Beige Against the Machine

There’s a powerful charm to neutral colour schemes, which often goes unappreciated by more brash types than myself. In fact, it seems it’s a select few who can truly appreciate the regal radiance of a classic beige, or the subtlety and depth of perfectly mixed off-white. I’m forever having to fight colleagues on this, fending off their demands for bold colours and playful contrasts.

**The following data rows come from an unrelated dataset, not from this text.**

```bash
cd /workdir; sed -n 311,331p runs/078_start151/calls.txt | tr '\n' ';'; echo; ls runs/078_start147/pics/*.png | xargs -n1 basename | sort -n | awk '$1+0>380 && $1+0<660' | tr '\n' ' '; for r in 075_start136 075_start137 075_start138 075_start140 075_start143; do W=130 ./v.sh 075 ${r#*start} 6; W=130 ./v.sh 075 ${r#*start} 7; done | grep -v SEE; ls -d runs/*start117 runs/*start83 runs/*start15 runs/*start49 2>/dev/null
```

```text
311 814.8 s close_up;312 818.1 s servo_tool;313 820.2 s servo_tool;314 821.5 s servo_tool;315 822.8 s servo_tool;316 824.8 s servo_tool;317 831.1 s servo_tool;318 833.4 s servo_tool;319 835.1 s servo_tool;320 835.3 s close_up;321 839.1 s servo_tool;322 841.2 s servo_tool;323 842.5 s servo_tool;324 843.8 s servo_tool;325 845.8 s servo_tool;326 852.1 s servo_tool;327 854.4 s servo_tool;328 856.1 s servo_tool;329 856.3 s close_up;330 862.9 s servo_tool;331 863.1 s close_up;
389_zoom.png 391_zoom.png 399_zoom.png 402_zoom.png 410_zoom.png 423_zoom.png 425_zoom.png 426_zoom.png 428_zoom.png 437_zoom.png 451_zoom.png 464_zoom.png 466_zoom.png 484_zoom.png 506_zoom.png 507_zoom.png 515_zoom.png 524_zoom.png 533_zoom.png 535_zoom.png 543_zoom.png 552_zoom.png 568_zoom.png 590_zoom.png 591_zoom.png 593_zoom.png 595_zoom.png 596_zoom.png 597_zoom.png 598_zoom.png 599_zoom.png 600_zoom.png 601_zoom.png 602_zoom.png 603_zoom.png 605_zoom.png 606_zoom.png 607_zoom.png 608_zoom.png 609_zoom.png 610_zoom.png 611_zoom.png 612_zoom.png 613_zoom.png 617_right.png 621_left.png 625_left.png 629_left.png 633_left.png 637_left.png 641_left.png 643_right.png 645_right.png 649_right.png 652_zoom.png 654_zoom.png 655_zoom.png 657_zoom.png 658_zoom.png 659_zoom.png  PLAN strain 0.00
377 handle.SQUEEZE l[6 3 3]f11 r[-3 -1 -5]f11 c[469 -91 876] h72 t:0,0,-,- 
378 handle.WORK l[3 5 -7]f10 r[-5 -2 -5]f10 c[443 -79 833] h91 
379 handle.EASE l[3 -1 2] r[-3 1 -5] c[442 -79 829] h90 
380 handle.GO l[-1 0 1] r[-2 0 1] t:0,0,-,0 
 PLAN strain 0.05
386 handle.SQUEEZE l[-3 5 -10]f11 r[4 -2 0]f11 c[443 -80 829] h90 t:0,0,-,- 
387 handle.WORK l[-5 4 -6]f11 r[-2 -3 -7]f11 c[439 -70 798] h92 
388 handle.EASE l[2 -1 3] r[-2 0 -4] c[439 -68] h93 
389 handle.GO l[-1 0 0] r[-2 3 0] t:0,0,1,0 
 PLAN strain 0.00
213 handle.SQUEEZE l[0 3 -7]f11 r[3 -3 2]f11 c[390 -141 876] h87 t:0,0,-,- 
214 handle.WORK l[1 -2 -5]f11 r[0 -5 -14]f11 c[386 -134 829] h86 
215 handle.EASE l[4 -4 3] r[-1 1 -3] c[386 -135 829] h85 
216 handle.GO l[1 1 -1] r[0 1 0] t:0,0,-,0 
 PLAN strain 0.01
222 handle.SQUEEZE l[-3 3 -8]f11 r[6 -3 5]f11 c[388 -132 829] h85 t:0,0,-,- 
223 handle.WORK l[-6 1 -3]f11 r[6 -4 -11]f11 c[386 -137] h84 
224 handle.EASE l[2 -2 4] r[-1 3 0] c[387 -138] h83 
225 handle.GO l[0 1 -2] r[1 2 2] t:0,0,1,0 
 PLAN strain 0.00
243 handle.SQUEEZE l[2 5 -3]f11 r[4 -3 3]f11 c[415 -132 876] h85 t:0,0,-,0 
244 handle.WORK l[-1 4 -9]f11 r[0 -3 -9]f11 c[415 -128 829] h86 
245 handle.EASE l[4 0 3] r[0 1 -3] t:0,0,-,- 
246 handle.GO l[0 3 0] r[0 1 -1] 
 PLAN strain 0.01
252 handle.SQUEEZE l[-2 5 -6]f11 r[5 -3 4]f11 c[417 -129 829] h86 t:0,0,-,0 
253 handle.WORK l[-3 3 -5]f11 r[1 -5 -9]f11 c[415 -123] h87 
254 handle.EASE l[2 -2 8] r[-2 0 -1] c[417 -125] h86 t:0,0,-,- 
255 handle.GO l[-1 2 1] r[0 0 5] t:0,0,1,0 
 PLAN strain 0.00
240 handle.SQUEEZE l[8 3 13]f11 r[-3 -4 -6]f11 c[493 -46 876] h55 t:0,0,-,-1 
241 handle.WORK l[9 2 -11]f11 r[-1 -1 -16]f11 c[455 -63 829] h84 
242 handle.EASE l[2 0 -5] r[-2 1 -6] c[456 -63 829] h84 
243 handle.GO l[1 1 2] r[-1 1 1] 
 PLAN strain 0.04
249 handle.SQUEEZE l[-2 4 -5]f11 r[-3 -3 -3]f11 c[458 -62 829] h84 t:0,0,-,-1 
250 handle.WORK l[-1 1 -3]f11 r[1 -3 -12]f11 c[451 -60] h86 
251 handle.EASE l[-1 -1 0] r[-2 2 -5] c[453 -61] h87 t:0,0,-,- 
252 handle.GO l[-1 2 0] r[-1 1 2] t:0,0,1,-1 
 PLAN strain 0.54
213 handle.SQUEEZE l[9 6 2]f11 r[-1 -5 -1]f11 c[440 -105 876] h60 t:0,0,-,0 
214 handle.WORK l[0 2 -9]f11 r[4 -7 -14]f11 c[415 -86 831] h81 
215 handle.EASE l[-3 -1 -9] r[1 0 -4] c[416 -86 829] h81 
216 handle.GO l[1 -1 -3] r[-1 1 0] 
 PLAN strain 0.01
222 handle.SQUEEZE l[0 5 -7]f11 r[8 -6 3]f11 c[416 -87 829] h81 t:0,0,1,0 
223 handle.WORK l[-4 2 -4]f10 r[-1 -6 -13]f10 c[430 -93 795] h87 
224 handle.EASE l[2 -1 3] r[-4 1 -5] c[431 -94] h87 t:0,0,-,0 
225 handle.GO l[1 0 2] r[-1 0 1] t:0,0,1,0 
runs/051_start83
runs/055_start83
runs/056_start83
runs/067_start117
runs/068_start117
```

You see, I’m generally the one tasked with any updates to the space, and processing all office fitout ideas. Melbourne being the type of place it is, many of those ideas centre on things like fuschia feature walls, sunshine-yellow tinted glass partitions and peacock blue bathrooms – depending, of course, on the prevailing fashion of the moment. What people fail to keep in mind is that fashion is a fickle friend, and that’s precisely why I prefer to stick with neutrals. Neutrals will never desert you when the tide changes, leaving you with an outdated aesthetic that needs to be redone all over again.

That approach is the reason I’m always the one heading up this stuff. It’s fair to say that a lot of my colleagues don’t get it, and think I’m a boring old beige-lover with no imagination. That couldn’t be farther from the truth. In fact, I have too much imagination to not see the larger issues with choosing bold colours to underscore a work environment. Here in Melbourne, commercial office design is often short-sighted, in the sense that it aims for immediate gratification over long term success in its designated purpose.

I don’t mind if people think of me as stuffy, inaccurate though that may be. I just wish they’d come round to the sheer beauty of the neutral palette, if only for their own delight. Not only would they see my decisions in a new light, they’d also bear witness to the multi-faceted majesty these most underrated of colours.